Regarding the types of scenario envisioned, the general idea is to build first a Reference Scenario constructed as described above where all drivers are specified. This scenario is in line with the assumptions used in the energy projections elaborated for the EU Commission. For the other (alternate) scenarios we limit ourselves to a partial equilibrium framework in the sense that the population and macroeconomic assumptions remain those of the reference scenario. Therefore, only the last four elements of the scenario description in Table 2 are subject to modifications in the alternate scenarios. The alternate scenarios focus on two types of issue:

illustration the capabilities/possibilities of the models and approaches to analyse energy/environmental/research issues

evaluation of policies which are under discussion by the stakeholders at national and EU level.

A more detailed description of the various scenarios was elaborated as a separate deliverable of the NEEDS Project.

4Life Cycle Data

The integration of life cycle data into the TIMES Model represents one of the most complex and delicate tasks of the integration methodology. In order to understand the issues at stake and the methodology, it is useful to first state the main characteristics of the LCA approach and of the TIMES model.

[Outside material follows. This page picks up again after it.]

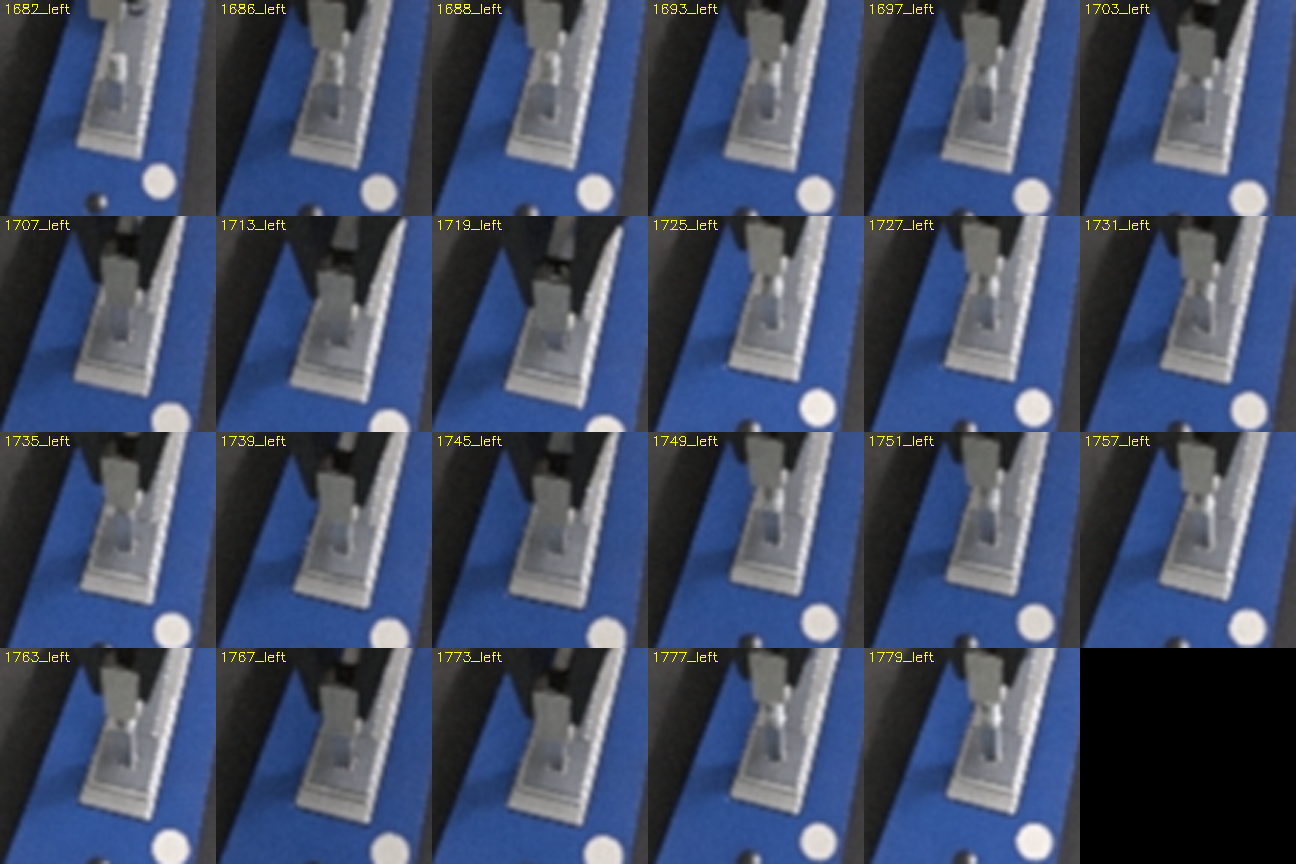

The life cycle of a technology may be decomposed into three phases[4]: construction, operation (including upstream fuel supply), and dismantling. At each phase, some energy forms and materials are usually consumed and/or released, and the production and/or disposal of these materials and energy forms itself require additional materials and energy, as sketched in Figure 2. For example, consider the construction phase of a coal power plant. The construction consumes cement, bricks, steel, etc., and also some fuels to operate the construction machinery. The production of each of these inputs (fuels and materials) itself consumes additional fuels and materials (represented by the top boxes in figure 2), and releases emissions and perhaps other substances (represented by the bottom boxes). Similar inputs apply to the operation and the dismantling of the plant.

Figure 2. The life cycle of a typical technology

4.1Modeling of materials in TIMES

As mentioned in subsection 3.1, TIMES in principle possesses the required features to represent the consumption (or release) of energy and materials during the entire life cycle of each technology and fuel, as well as the atmospheric emissions produced at each stage.

However, while TIMES is very detailed and complete with respect to representing energy production and use, it is not as complete in its representation of the production and use of materials. TIMES models the production of a restricted list of materials as indicated in Table 3. Furthermore, the use of these materials is specified as an exogenous TIMES demand category. It is not envisioned, within the scope of the NEEDS project, to tie the demands for materials to the endogenous consumption of materials by the TIMES technologies. To illustrate this last point, consider cement: in TIMES, the consumption of cement is specified by an exogenous demand for cement in the reference scenario. Although this cement demand may be altered by the model in alternate scenarios (due to the price elasticity of cement demand), it is not envisioned to directly tie the endogenous consumption of cement (due for instance to the construction of nuclear power plants) to the cement demand.